Ensemble contre l’exclusion, un projet politique
La lutte contre la grande pauvreté est un enjeu majeur - pour les droits de l’Homme,
la cohésion sociale, la paix.
Aujourd'hui encore, la misère reste la plus impitoyable tueuse de l'Humanité. A l'occasion de la Journée mondiale du refus de la misère, nous voulons ensemble marquer notre
solidarité avec ces millions de femmes, d'hommes et d'enfants qui résistent, chaque jour, dans le monde, aux ravages de la faim, du non - accès à l’éducation et de la violence.
Les
valeurs qui nous unissent – droits de l’Homme, justice, fraternité, démocratie - nous les pensons largement partagées par nos concitoyens. Des textes et des déclarations créent des obligations juridiques pour nos Etats. Mais nos sociétés peinent à traduire en actes leurs idéaux, chaque jour foulés au pied par le manque de volonté politique de celles et ceux qui nous gouvernent et par notre insuffisance de réaction collective contre la misère. Aujourd'hui encore, en France et en Europe, des familles sont condamnées à la rue, à un habitat indigne, parce que privées de revenus pour pouvoir payer un loyer, mais aussi parce que des citoyens font pression, refusant qu'elles vivent dans leur voisinage. Des milliers de jeunes quittent le système scolaire sans formation et des millions d'autres à travers le monde n'ont accès à aucune instruction.
Des populations entières dépendent, pour leur survie, de dispositifs d'urgence : distributions alimentaires, hébergements d'urgence, secours financiers d'urgence... qui, s'ils sont nécessaires, ne leur permettent pas de vivre dignement.
Des millions de personnes sont contraintes par la misère à quitter leur pays dans des conditions de grande détresse, et sont accueillies sous le signe de la suspicion et du rejet.
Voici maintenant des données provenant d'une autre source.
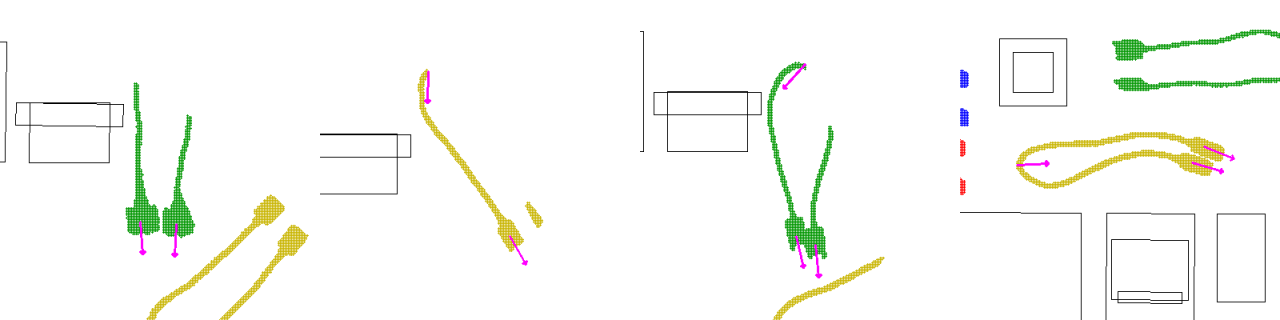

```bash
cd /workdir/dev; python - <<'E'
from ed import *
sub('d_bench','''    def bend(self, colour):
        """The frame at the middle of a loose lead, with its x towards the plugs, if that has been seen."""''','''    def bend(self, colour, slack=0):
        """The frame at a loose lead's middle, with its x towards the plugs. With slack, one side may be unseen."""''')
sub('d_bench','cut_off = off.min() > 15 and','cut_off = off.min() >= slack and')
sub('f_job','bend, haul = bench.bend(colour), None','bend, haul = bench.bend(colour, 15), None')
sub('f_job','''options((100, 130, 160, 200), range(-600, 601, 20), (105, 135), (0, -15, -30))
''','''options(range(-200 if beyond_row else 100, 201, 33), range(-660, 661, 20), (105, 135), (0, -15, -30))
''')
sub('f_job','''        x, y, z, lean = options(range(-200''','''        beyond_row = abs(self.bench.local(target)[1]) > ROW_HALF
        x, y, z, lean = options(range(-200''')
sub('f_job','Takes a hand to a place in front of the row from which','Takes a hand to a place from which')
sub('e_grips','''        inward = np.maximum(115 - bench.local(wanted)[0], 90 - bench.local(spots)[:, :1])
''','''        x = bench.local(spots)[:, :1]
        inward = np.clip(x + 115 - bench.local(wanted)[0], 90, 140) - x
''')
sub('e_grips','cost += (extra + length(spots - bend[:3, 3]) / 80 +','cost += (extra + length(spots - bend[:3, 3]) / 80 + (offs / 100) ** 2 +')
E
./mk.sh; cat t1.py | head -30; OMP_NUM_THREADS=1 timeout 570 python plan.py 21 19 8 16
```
Cette situation n'est pas une fatalité. M. Kofi Annan, secrétaire général de l’ONU, disait récemment que, pour la première fois de son histoire, l'humanité possède tous les moyens de mettre fin à la misère. C'est un formidable espoir, mais il demande volonté politique et soutien des citoyens. Car c’est bien devant un véritable choix de société, et donc de mandat électoral, que nous sommes.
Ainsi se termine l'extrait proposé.